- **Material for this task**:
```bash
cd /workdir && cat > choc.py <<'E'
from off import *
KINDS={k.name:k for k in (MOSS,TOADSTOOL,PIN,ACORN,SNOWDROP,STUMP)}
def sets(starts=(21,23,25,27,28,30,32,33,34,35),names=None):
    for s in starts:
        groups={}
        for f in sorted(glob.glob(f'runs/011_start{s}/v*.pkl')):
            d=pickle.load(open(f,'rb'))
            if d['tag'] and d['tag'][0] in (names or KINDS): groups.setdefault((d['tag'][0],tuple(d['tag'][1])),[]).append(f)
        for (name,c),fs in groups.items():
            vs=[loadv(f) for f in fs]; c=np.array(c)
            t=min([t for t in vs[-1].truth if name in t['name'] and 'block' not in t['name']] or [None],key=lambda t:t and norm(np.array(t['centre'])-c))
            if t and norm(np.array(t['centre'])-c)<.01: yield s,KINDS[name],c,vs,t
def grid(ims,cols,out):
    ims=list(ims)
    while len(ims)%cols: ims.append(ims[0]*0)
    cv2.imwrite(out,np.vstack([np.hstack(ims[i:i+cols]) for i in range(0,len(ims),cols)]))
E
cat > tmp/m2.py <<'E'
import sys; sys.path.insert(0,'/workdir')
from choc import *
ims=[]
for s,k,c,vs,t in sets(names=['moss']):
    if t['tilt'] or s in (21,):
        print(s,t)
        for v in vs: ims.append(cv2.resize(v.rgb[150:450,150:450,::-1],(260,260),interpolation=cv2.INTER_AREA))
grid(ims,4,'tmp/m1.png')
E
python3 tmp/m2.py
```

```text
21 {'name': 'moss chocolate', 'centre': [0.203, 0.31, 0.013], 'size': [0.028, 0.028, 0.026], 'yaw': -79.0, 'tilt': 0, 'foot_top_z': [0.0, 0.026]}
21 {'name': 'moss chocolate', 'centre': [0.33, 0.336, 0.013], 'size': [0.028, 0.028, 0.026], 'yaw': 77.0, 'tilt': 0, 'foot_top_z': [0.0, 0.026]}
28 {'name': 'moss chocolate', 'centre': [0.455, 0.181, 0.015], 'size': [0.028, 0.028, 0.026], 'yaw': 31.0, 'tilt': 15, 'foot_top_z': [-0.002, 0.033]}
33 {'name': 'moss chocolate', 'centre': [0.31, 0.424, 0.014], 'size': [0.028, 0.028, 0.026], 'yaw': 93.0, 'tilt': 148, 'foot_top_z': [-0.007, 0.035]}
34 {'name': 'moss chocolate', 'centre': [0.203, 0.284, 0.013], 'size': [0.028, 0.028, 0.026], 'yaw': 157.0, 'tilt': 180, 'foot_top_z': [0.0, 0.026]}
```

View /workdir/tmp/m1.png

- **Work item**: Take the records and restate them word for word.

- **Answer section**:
```bash
cd /workdir && cat > choc.py <<'E'
from off import *
KINDS={k.name:k for k in (MOSS,TOADSTOOL,PIN,ACORN,SNOWDROP,STUMP)}
def sets(starts=(21,23,25,27,28,30,32,33,34,35),names=None):
    for s in starts:
        groups={}
        for f in sorted(glob.glob(f'runs/011_start{s}/v*.pkl')):
            d=pickle.load(open(f,'rb'))
            if d['tag'] and d['tag'][0] in (names or KINDS): groups.setdefault((d['tag'][0],tuple(d['tag'][1])),[]).append(f)
        for (name,c),fs in groups.items():
            vs=[loadv(f) for f in fs]; c=np.array(c)
            t=min([t for t in vs[-1].truth if name in t['name'] and 'block' not in t['name']] or [None],key=lambda t:t and norm(np.array(t['centre'])-c))
            if t and norm(np.array(t['centre'])-c)<.01: yield s,KINDS[name],c,vs,t
def grid(ims,cols,out):
    ims=list(ims)
    while len(ims)%cols: ims.append(ims[0]*0)
    cv2.imwrite(out,np.vstack([np.hstack(ims[i:i+cols]) for i in range(0,len(ims),cols)]))
E
cat > tmp/m2.py <<'E'
import sys; sys.path.insert(0,'/workdir')
from choc import *
ims=[]
for s,k,c,vs,t in sets(names=['moss']):
    if t['tilt'] or s in (21,):
        print(s,t)
        for v in vs: ims.append(cv2.resize(v.rgb[150:450,150:450,::-1],(260,260),interpolation=cv2.INTER_AREA))
grid(ims,4,'tmp/m1.png')
E
python3 tmp/m2.py
```

```text
21 {'name': 'moss chocolate', 'centre': [0.203, 0.31, 0.013], 'size': [0.028, 0.028, 0.026], 'yaw': -79.0, 'tilt': 0, 'foot_top_z': [0.0, 0.026]}
21 {'name': 'moss chocolate', 'centre': [0.33, 0.336, 0.013], 'size': [0.028, 0.028, 0.026], 'yaw': 77.0, 'tilt': 0, 'foot_top_z': [0.0, 0.026]}
28 {'name': 'moss chocolate', 'centre': [0.455, 0.181, 0.015], 'size': [0.028, 0.028, 0.026], 'yaw': 31.0, 'tilt': 15, 'foot_top_z': [-0.002, 0.033]}
33 {'name': 'moss chocolate', 'centre': [0.31, 0.424, 0.014], 'size': [0.028, 0.028, 0.026], 'yaw': 93.0, 'tilt': 148, 'foot_top_z': [-0.007, 0.035]}
34 {'name': 'moss chocolate', 'centre': [0.203, 0.284, 0.013], 'size': [0.028, 0.028, 0.026], 'yaw': 157.0, 'tilt': 180, 'foot_top_z': [0.0, 0.026]}
```

View /workdir/tmp/m1.png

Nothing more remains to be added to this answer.